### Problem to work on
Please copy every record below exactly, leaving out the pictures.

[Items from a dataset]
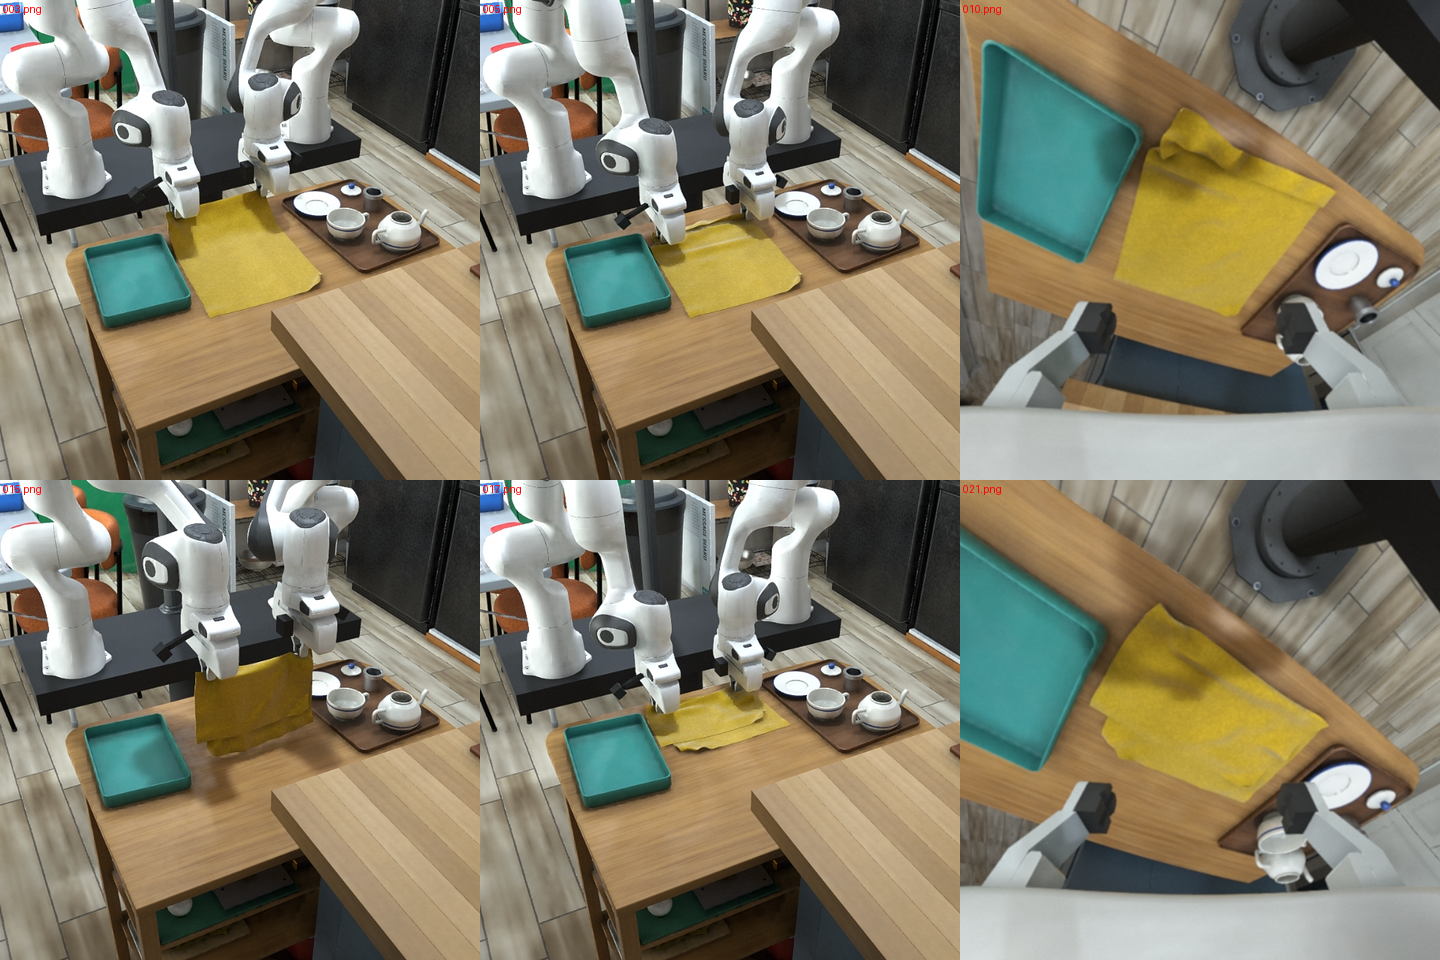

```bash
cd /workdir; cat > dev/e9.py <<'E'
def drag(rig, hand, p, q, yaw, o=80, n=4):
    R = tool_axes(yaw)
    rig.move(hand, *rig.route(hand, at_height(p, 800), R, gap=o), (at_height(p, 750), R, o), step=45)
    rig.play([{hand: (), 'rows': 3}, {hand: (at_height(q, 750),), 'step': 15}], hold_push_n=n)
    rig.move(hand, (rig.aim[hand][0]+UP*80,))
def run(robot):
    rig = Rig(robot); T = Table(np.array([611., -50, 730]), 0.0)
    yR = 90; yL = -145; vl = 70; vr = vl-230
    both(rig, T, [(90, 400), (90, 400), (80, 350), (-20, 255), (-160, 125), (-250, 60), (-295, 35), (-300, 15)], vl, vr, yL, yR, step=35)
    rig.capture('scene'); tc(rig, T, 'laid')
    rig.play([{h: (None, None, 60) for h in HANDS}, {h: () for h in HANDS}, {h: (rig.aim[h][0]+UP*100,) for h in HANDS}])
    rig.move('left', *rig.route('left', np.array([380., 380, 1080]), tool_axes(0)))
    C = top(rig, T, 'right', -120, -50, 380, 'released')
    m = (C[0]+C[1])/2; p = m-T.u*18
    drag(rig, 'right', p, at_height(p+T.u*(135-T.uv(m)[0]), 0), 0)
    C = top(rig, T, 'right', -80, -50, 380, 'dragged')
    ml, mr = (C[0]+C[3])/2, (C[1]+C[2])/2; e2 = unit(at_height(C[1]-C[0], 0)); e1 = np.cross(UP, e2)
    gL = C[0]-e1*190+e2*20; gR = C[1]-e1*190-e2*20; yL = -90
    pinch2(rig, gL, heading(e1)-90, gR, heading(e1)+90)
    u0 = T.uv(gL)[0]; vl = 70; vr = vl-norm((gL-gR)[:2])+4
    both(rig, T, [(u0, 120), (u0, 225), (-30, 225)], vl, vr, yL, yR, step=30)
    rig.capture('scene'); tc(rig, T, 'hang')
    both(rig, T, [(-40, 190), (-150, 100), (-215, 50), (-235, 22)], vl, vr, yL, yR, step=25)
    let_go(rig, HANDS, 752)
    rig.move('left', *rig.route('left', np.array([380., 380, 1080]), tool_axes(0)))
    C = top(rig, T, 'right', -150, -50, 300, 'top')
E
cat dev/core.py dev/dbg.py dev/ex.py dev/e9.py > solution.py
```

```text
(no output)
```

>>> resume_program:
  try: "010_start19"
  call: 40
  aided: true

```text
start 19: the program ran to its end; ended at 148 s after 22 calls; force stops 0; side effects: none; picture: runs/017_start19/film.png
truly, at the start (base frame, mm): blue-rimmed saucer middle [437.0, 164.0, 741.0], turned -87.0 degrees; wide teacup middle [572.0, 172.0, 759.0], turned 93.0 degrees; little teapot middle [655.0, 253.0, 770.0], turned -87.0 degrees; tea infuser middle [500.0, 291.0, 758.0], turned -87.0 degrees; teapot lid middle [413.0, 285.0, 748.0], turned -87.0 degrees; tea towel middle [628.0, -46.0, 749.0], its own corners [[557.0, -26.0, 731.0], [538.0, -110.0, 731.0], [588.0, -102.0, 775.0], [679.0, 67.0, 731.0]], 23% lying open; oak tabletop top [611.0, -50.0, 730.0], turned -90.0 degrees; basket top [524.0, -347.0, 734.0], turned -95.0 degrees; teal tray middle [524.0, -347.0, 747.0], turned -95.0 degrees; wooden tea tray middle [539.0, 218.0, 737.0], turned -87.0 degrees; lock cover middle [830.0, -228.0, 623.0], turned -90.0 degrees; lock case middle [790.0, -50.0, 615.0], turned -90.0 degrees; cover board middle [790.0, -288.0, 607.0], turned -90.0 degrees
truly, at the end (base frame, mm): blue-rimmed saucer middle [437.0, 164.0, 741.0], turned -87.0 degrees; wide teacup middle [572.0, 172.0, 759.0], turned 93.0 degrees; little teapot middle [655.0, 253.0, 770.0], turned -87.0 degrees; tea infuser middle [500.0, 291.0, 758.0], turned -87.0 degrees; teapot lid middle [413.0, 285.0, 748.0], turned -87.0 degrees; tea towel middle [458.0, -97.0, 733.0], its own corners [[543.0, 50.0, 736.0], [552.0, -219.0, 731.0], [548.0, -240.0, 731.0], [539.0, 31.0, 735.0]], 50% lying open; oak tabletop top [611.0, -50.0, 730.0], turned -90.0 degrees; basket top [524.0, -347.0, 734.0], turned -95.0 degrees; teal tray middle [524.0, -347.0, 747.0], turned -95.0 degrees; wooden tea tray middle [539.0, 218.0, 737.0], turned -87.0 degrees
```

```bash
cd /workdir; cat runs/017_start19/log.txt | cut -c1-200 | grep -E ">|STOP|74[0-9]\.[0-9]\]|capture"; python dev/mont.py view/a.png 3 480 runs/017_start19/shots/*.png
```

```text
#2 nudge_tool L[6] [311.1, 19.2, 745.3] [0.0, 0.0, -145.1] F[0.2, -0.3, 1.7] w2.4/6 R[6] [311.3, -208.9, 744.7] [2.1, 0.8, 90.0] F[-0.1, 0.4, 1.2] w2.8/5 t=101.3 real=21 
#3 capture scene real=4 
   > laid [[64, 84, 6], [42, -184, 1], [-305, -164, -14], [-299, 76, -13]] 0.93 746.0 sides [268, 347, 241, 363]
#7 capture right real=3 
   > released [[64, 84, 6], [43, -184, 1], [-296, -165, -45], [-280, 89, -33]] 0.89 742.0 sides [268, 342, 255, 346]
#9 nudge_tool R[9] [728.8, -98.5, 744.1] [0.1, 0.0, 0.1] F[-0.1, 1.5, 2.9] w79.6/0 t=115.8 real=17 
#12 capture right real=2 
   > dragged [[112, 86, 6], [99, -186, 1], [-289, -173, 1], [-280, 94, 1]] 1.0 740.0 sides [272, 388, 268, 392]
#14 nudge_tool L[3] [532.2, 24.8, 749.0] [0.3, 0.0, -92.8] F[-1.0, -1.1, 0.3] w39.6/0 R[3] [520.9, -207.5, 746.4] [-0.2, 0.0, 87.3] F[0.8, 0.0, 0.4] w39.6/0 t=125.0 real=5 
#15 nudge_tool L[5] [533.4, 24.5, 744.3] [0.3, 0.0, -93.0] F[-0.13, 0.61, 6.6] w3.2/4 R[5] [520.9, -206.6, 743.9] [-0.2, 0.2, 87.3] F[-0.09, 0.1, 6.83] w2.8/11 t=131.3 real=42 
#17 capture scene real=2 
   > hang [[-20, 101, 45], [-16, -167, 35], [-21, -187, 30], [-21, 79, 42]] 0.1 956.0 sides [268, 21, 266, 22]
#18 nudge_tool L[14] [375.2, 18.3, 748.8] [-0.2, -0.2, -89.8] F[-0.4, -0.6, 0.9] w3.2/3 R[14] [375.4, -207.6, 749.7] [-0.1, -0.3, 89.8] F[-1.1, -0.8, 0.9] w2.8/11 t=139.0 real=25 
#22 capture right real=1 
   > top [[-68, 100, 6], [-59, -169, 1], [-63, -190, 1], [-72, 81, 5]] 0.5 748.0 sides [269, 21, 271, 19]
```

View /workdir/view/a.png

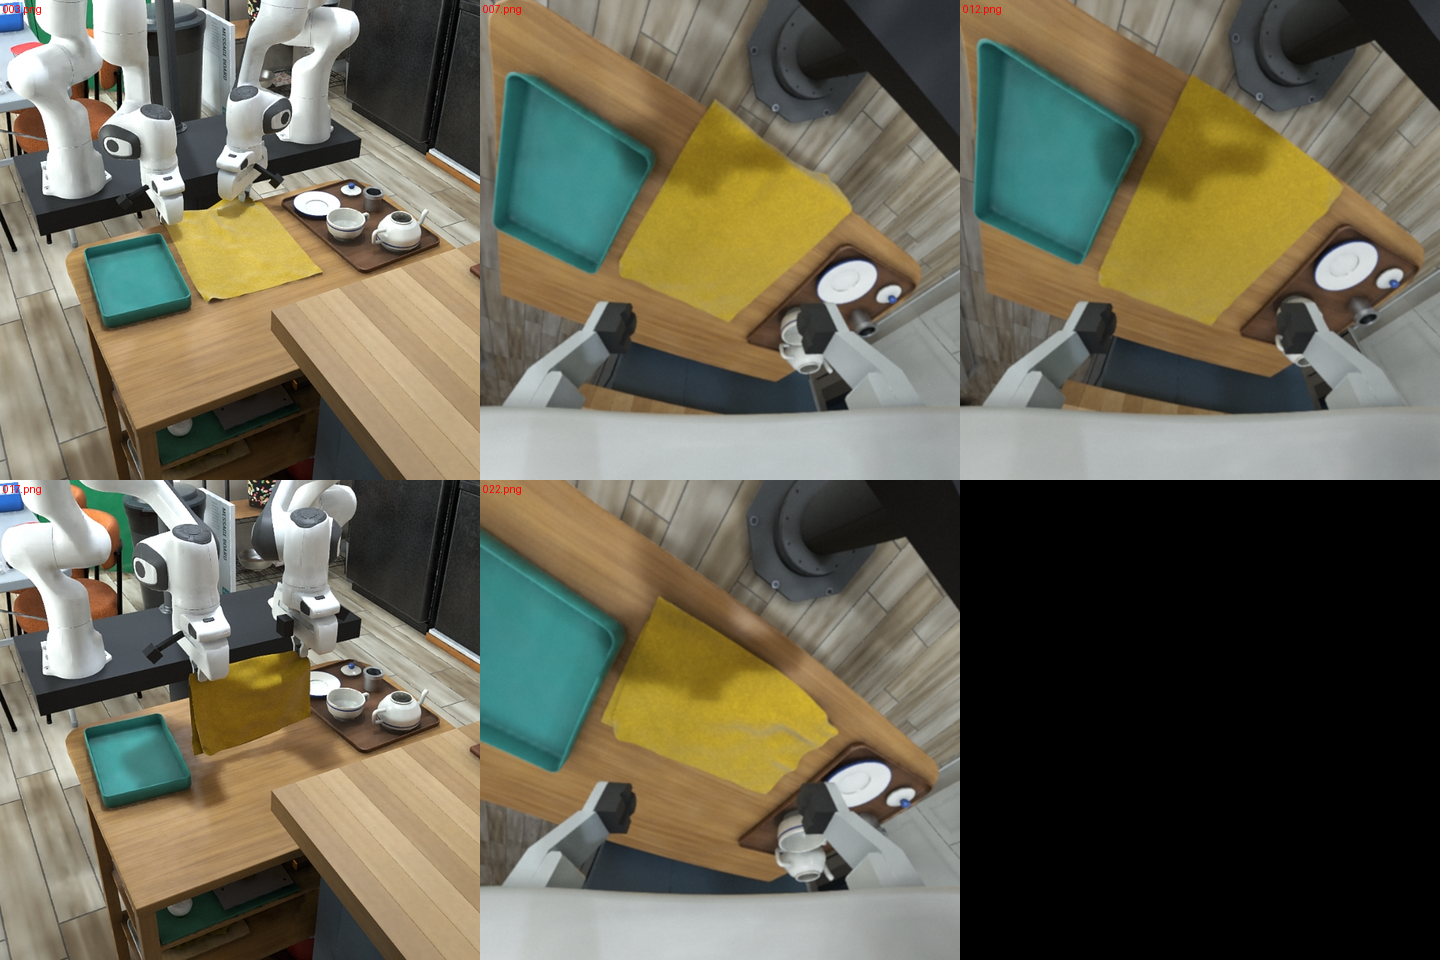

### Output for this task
```bash
cd /workdir; cat > dev/e9.py <<'E'
def drag(rig, hand, p, q, yaw, o=80, n=4):
    R = tool_axes(yaw)
    rig.move(hand, *rig.route(hand, at_height(p, 800), R, gap=o), (at_height(p, 750), R, o), step=45)
    rig.play([{hand: (), 'rows': 3}, {hand: (at_height(q, 750),), 'step': 15}], hold_push_n=n)
    rig.move(hand, (rig.aim[hand][0]+UP*80,))
def run(robot):
    rig = Rig(robot); T = Table(np.array([611., -50, 730]), 0.0)
    yR = 90; yL = -145; vl = 70; vr = vl-230
    both(rig, T, [(90, 400), (90, 400), (80, 350), (-20, 255), (-160, 125), (-250, 60), (-295, 35), (-300, 15)], vl, vr, yL, yR, step=35)
    rig.capture('scene'); tc(rig, T, 'laid')
    rig.play([{h: (None, None, 60) for h in HANDS}, {h: () for h in HANDS}, {h: (rig.aim[h][0]+UP*100,) for h in HANDS}])
    rig.move('left', *rig.route('left', np.array([380., 380, 1080]), tool_axes(0)))
    C = top(rig, T, 'right', -120, -50, 380, 'released')
    m = (C[0]+C[1])/2; p = m-T.u*18
    drag(rig, 'right', p, at_height(p+T.u*(135-T.uv(m)[0]), 0), 0)
    C = top(rig, T, 'right', -80, -50, 380, 'dragged')
    ml, mr = (C[0]+C[3])/2, (C[1]+C[2])/2; e2 = unit(at_height(C[1]-C[0], 0)); e1 = np.cross(UP, e2)
    gL = C[0]-e1*190+e2*20; gR = C[1]-e1*190-e2*20; yL = -90
    pinch2(rig, gL, heading(e1)-90, gR, heading(e1)+90)
    u0 = T.uv(gL)[0]; vl = 70; vr = vl-norm((gL-gR)[:2])+4
    both(rig, T, [(u0, 120), (u0, 225), (-30, 225)], vl, vr, yL, yR, step=30)
    rig.capture('scene'); tc(rig, T, 'hang')
    both(rig, T, [(-40, 190), (-150, 100), (-215, 50), (-235, 22)], vl, vr, yL, yR, step=25)
    let_go(rig, HANDS, 752)
    rig.move('left', *rig.route('left', np.array([380., 380, 1080]), tool_axes(0)))
    C = top(rig, T, 'right', -150, -50, 300, 'top')
E
cat dev/core.py dev/dbg.py dev/ex.py dev/e9.py > solution.py
```

```text
(no output)
```

>>> resume_program:
  try: "010_start19"
  call: 40
  aided: true

```text
start 19: the program ran to its end; ended at 148 s after 22 calls; force stops 0; side effects: none; picture: runs/017_start19/film.png
truly, at the start (base frame, mm): blue-rimmed saucer middle [437.0, 164.0, 741.0], turned -87.0 degrees; wide teacup middle [572.0, 172.0, 759.0], turned 93.0 degrees; little teapot middle [655.0, 253.0, 770.0], turned -87.0 degrees; tea infuser middle [500.0, 291.0, 758.0], turned -87.0 degrees; teapot lid middle [413.0, 285.0, 748.0], turned -87.0 degrees; tea towel middle [628.0, -46.0, 749.0], its own corners [[557.0, -26.0, 731.0], [538.0, -110.0, 731.0], [588.0, -102.0, 775.0], [679.0, 67.0, 731.0]], 23% lying open; oak tabletop top [611.0, -50.0, 730.0], turned -90.0 degrees; basket top [524.0, -347.0, 734.0], turned -95.0 degrees; teal tray middle [524.0, -347.0, 747.0], turned -95.0 degrees; wooden tea tray middle [539.0, 218.0, 737.0], turned -87.0 degrees; lock cover middle [830.0, -228.0, 623.0], turned -90.0 degrees; lock case middle [790.0, -50.0, 615.0], turned -90.0 degrees; cover board middle [790.0, -288.0, 607.0], turned -90.0 degrees
truly, at the end (base frame, mm): blue-rimmed saucer middle [437.0, 164.0, 741.0], turned -87.0 degrees; wide teacup middle [572.0, 172.0, 759.0], turned 93.0 degrees; little teapot middle [655.0, 253.0, 770.0], turned -87.0 degrees; tea infuser middle [500.0, 291.0, 758.0], turned -87.0 degrees; teapot lid middle [413.0, 285.0, 748.0], turned -87.0 degrees; tea towel middle [458.0, -97.0, 733.0], its own corners [[543.0, 50.0, 736.0], [552.0, -219.0, 731.0], [548.0, -240.0, 731.0], [539.0, 31.0, 735.0]], 50% lying open; oak tabletop top [611.0, -50.0, 730.0], turned -90.0 degrees; basket top [524.0, -347.0, 734.0], turned -95.0 degrees; teal tray middle [524.0, -347.0, 747.0], turned -95.0 degrees; wooden tea tray middle [539.0, 218.0, 737.0], turned -87.0 degrees
```

```bash
cd /workdir; cat runs/017_start19/log.txt | cut -c1-200 | grep -E ">|STOP|74[0-9]\.[0-9]\]|capture"; python dev/mont.py view/a.png 3 480 runs/017_start19/shots/*.png
```

```text
#2 nudge_tool L[6] [311.1, 19.2, 745.3] [0.0, 0.0, -145.1] F[0.2, -0.3, 1.7] w2.4/6 R[6] [311.3, -208.9, 744.7] [2.1, 0.8, 90.0] F[-0.1, 0.4, 1.2] w2.8/5 t=101.3 real=21 
#3 capture scene real=4 
   > laid [[64, 84, 6], [42, -184, 1], [-305, -164, -14], [-299, 76, -13]] 0.93 746.0 sides [268, 347, 241, 363]
#7 capture right real=3 
   > released [[64, 84, 6], [43, -184, 1], [-296, -165, -45], [-280, 89, -33]] 0.89 742.0 sides [268, 342, 255, 346]
#9 nudge_tool R[9] [728.8, -98.5, 744.1] [0.1, 0.0, 0.1] F[-0.1, 1.5, 2.9] w79.6/0 t=115.8 real=17 
#12 capture right real=2 
   > dragged [[112, 86, 6], [99, -186, 1], [-289, -173, 1], [-280, 94, 1]] 1.0 740.0 sides [272, 388, 268, 392]
#14 nudge_tool L[3] [532.2, 24.8, 749.0] [0.3, 0.0, -92.8] F[-1.0, -1.1, 0.3] w39.6/0 R[3] [520.9, -207.5, 746.4] [-0.2, 0.0, 87.3] F[0.8, 0.0, 0.4] w39.6/0 t=125.0 real=5 
#15 nudge_tool L[5] [533.4, 24.5, 744.3] [0.3, 0.0, -93.0] F[-0.13, 0.61, 6.6] w3.2/4 R[5] [520.9, -206.6, 743.9] [-0.2, 0.2, 87.3] F[-0.09, 0.1, 6.83] w2.8/11 t=131.3 real=42 
#17 capture scene real=2 
   > hang [[-20, 101, 45], [-16, -167, 35], [-21, -187, 30], [-21, 79, 42]] 0.1 956.0 sides [268, 21, 266, 22]
#18 nudge_tool L[14] [375.2, 18.3, 748.8] [-0.2, -0.2, -89.8] F[-0.4, -0.6, 0.9] w3.2/3 R[14] [375.4, -207.6, 749.7] [-0.1, -0.3, 89.8] F[-1.1, -0.8, 0.9] w2.8/11 t=139.0 real=25 
#22 capture right real=1 
   > top [[-68, 100, 6], [-59, -169, 1], [-63, -190, 1], [-72, 81, 5]] 0.5 748.0 sides [269, 21, 271, 19]
```

View /workdir/view/a.png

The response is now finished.